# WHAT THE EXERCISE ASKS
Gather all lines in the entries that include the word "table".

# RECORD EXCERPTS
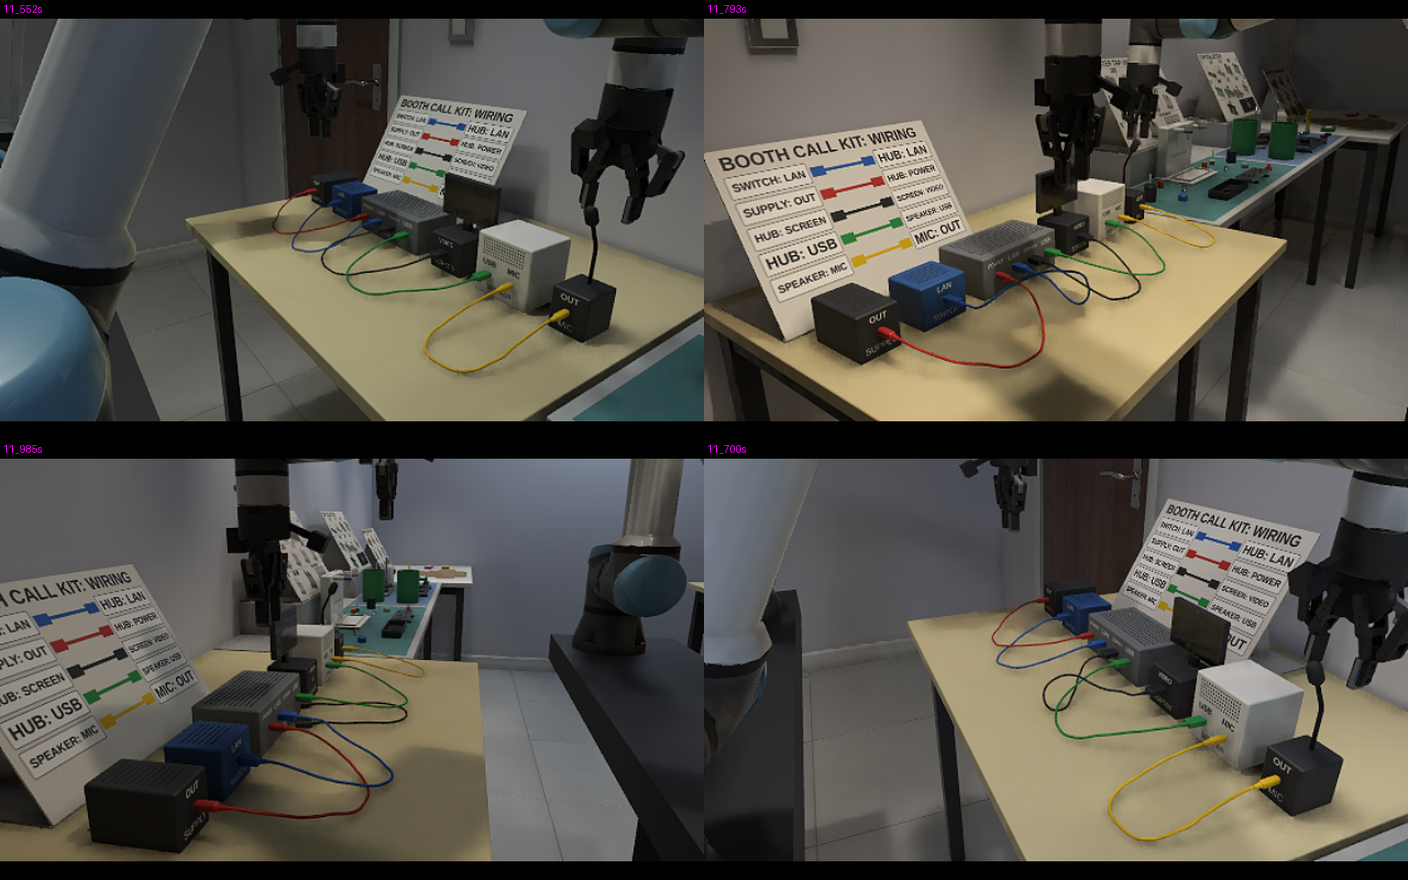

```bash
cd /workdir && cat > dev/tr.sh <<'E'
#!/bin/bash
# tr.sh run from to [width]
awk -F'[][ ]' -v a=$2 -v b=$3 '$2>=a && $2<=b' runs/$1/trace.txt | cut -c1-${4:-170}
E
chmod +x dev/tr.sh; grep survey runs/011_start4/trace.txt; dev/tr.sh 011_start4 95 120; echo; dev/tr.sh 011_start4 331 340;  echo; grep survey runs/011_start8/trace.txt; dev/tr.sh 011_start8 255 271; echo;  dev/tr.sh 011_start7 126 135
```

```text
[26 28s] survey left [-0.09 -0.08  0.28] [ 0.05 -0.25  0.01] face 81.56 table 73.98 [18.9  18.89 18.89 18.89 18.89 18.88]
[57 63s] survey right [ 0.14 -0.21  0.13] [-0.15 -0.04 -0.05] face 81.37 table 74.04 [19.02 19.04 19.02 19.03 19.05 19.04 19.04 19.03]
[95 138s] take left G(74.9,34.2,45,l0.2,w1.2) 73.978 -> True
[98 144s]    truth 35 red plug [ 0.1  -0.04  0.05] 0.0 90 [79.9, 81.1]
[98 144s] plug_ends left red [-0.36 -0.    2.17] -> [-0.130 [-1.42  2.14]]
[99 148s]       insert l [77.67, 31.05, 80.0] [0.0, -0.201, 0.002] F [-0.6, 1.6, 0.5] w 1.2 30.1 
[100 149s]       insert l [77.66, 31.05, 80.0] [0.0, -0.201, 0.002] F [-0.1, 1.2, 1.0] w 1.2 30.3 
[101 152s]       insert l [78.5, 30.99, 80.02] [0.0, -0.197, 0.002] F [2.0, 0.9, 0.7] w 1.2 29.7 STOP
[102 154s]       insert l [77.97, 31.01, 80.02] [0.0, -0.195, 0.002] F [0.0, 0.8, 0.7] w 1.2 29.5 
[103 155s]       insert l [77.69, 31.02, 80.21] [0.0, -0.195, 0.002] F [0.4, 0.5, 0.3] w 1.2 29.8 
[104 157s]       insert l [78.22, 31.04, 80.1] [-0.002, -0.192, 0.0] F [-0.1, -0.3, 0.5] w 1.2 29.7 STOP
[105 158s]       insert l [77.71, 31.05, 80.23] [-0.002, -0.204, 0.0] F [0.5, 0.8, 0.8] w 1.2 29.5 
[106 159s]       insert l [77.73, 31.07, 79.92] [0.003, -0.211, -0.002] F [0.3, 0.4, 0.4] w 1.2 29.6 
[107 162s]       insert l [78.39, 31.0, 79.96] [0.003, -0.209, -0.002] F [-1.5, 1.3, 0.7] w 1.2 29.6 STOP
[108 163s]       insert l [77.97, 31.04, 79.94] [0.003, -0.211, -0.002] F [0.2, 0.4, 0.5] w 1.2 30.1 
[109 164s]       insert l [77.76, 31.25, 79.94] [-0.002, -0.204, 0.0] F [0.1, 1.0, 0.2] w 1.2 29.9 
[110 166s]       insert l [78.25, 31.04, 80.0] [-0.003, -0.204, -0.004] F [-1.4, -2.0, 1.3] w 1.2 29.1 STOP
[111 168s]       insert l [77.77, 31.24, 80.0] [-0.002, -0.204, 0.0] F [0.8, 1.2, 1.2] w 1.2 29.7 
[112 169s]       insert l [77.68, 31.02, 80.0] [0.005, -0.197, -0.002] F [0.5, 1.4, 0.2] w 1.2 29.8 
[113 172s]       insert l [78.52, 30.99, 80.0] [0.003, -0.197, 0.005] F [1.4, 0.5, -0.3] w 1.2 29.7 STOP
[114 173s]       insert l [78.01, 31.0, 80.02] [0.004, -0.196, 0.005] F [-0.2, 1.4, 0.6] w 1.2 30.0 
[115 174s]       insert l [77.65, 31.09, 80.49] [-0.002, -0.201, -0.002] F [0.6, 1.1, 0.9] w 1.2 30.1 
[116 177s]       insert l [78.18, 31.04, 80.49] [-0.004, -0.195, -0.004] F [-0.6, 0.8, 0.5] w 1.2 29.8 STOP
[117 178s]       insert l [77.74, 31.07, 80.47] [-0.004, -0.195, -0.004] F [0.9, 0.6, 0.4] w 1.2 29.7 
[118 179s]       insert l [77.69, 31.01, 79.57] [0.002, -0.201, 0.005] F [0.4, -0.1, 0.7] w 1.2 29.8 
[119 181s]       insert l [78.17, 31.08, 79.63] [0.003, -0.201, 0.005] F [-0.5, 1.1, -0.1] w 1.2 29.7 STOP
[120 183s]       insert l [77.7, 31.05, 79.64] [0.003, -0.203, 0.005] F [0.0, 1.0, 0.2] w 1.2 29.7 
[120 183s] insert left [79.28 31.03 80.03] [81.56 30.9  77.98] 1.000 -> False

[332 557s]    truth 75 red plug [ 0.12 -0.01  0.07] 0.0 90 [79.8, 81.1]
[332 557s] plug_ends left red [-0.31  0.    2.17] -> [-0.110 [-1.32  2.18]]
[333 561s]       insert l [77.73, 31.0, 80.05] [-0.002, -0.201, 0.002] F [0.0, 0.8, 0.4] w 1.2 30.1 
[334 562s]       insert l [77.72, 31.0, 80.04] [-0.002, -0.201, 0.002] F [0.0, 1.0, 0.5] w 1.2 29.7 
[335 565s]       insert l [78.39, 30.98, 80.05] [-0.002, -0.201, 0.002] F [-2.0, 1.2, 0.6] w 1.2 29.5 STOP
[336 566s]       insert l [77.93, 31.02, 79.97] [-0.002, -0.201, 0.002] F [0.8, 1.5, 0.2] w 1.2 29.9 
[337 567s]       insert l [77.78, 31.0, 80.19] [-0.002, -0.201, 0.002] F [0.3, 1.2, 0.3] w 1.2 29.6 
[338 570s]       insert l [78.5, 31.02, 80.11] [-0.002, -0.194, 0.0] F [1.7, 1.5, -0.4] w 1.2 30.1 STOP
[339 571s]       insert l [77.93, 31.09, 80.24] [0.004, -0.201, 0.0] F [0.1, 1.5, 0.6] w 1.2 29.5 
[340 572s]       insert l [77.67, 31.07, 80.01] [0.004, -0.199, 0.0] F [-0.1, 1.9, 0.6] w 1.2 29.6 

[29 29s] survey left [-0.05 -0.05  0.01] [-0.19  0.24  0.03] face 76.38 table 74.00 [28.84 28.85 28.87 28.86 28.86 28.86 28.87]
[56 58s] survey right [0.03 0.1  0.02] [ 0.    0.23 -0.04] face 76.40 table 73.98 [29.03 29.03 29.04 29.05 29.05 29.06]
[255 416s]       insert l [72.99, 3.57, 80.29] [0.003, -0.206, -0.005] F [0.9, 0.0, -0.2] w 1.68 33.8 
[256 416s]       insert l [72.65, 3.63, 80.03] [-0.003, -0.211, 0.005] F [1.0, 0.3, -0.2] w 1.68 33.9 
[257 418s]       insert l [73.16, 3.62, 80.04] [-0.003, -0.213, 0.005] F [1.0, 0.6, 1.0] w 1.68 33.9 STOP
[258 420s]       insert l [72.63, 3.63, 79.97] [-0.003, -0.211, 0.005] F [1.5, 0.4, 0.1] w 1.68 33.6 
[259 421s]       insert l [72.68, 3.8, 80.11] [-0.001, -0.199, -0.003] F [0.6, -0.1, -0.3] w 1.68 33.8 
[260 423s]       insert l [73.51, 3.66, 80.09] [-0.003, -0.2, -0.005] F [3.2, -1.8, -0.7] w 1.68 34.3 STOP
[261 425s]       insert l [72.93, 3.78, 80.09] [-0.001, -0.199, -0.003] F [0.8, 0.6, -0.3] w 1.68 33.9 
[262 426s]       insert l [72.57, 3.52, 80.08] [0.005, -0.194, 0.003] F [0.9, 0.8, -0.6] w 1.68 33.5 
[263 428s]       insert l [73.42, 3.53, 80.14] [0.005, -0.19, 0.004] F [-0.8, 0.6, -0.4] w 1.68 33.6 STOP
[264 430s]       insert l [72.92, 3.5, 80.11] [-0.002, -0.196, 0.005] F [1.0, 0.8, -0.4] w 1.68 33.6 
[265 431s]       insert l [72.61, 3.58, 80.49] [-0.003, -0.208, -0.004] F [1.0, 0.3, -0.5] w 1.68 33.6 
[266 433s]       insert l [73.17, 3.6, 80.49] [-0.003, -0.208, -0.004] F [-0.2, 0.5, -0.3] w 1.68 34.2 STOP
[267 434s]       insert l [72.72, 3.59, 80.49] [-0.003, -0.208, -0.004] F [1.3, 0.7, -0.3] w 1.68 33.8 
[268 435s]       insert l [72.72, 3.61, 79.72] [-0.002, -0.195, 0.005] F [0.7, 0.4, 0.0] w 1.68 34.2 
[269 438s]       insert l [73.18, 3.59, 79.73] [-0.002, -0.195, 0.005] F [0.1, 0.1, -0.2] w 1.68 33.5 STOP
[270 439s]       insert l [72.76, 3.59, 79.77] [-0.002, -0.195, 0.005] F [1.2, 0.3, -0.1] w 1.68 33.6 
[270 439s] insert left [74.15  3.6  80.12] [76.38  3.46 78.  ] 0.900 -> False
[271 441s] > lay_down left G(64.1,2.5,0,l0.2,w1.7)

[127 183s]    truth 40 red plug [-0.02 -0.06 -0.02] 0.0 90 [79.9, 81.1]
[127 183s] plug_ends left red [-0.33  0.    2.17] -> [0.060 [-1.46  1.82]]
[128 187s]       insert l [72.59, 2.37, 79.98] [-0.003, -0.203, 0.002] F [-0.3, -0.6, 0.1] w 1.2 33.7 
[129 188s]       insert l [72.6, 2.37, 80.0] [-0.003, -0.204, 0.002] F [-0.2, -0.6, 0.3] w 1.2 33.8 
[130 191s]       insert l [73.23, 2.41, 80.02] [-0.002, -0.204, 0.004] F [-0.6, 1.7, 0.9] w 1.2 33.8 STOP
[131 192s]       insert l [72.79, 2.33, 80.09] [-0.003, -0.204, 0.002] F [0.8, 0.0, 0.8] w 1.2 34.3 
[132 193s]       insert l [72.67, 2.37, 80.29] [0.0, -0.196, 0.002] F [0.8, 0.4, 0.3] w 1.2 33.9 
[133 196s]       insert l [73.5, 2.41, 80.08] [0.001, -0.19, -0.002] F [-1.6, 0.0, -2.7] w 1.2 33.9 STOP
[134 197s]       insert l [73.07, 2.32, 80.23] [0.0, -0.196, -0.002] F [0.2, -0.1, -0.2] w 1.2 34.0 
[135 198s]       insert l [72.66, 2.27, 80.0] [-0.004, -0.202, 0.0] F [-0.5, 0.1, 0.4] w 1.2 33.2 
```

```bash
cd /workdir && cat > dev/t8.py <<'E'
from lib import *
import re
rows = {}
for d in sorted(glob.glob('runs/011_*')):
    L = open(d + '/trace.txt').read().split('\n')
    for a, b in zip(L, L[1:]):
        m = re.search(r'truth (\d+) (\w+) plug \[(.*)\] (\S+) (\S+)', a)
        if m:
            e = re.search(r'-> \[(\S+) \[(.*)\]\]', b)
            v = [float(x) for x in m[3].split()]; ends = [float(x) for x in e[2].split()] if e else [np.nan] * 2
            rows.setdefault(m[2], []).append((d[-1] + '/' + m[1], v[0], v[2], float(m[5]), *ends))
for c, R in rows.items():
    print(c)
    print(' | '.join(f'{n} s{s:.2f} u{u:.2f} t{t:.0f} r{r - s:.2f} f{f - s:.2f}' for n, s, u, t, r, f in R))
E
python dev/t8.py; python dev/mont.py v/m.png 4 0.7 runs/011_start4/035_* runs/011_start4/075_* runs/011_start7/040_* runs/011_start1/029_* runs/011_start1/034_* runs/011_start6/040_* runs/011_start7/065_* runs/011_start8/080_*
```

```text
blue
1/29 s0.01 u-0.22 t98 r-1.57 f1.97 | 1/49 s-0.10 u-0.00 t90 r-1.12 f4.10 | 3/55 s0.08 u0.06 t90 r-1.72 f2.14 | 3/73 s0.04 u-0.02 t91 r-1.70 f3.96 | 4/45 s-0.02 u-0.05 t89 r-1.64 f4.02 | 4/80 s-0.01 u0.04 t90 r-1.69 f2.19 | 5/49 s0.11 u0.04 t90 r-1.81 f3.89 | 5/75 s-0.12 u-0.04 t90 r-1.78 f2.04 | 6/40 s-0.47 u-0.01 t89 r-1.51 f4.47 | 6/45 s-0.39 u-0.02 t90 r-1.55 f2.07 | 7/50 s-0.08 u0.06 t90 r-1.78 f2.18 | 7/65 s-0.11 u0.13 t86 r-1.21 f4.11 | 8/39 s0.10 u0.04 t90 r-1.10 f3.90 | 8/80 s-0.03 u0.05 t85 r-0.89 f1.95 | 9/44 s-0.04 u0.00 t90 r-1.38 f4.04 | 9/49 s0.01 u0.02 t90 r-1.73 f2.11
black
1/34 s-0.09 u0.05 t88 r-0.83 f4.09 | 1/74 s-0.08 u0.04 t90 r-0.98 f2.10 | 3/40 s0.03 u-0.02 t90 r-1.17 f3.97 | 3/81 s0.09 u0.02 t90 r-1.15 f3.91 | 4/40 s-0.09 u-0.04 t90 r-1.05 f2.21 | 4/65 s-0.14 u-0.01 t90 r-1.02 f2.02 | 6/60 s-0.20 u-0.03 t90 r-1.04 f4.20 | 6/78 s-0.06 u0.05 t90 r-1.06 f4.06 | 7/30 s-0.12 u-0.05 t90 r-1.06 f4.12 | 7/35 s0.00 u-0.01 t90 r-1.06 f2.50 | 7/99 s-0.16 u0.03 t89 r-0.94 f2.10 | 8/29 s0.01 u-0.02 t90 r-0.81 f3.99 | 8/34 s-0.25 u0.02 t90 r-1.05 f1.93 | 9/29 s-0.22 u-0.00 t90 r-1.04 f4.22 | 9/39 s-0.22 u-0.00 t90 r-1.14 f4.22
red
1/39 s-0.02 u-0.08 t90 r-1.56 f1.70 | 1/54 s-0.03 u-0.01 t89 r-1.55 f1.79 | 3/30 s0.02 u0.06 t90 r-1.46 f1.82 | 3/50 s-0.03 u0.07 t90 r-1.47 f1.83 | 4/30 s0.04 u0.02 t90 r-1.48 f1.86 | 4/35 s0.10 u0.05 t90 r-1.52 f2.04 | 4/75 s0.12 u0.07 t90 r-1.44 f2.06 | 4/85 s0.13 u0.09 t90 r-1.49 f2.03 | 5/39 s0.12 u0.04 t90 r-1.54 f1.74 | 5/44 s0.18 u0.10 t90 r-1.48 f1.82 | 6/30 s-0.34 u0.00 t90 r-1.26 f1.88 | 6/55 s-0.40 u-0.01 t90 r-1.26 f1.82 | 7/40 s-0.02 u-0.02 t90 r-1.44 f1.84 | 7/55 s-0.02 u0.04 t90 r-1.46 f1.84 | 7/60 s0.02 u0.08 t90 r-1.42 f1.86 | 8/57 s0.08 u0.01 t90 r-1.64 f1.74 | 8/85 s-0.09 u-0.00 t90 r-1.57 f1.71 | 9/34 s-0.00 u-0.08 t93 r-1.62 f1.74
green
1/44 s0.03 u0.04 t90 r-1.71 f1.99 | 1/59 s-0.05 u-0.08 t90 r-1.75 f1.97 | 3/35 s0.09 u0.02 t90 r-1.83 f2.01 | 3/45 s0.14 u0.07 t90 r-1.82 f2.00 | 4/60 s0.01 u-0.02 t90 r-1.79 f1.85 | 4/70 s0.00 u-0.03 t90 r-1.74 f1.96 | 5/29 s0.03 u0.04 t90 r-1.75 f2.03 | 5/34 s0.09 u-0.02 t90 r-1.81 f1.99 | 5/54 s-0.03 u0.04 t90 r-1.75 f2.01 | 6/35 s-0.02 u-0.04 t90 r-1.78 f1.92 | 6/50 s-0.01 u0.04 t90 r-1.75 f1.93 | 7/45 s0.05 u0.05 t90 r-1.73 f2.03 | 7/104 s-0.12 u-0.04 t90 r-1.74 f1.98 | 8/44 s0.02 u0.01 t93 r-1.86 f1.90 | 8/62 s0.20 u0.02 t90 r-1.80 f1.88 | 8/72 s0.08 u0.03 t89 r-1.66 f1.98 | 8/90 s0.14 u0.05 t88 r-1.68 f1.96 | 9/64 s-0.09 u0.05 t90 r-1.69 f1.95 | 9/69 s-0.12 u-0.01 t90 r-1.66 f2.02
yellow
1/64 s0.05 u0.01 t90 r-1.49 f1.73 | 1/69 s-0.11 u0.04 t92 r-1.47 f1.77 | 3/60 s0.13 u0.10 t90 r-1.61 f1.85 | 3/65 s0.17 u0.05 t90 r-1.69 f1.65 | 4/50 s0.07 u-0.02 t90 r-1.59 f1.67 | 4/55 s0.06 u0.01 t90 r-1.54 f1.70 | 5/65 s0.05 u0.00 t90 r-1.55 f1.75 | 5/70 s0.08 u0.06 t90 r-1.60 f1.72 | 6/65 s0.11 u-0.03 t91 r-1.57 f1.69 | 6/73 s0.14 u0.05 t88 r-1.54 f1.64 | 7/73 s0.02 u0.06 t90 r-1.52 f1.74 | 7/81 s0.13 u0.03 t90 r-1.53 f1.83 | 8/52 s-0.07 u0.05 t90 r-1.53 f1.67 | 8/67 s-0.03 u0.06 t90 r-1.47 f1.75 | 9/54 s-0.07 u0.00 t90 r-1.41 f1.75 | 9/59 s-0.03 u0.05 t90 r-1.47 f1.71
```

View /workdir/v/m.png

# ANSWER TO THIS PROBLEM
[26 28s] survey left [-0.09 -0.08  0.28] [ 0.05 -0.25  0.01] face 81.56 table 73.98 [18.9  18.89 18.89 18.89 18.89 18.88]
[57 63s] survey right [ 0.14 -0.21  0.13] [-0.15 -0.04 -0.05] face 81.37 table 74.04 [19.02 19.04 19.02 19.03 19.05 19.04 19.04 19.03]
[29 29s] survey left [-0.05 -0.05  0.01] [-0.19  0.24  0.03] face 76.38 table 74.00 [28.84 28.85 28.87 28.86 28.86 28.86 28.87]
[56 58s] survey right [0.03 0.1  0.02] [ 0.    0.23 -0.04] face 76.40 table 73.98 [29.03 29.03 29.04 29.05 29.05 29.06]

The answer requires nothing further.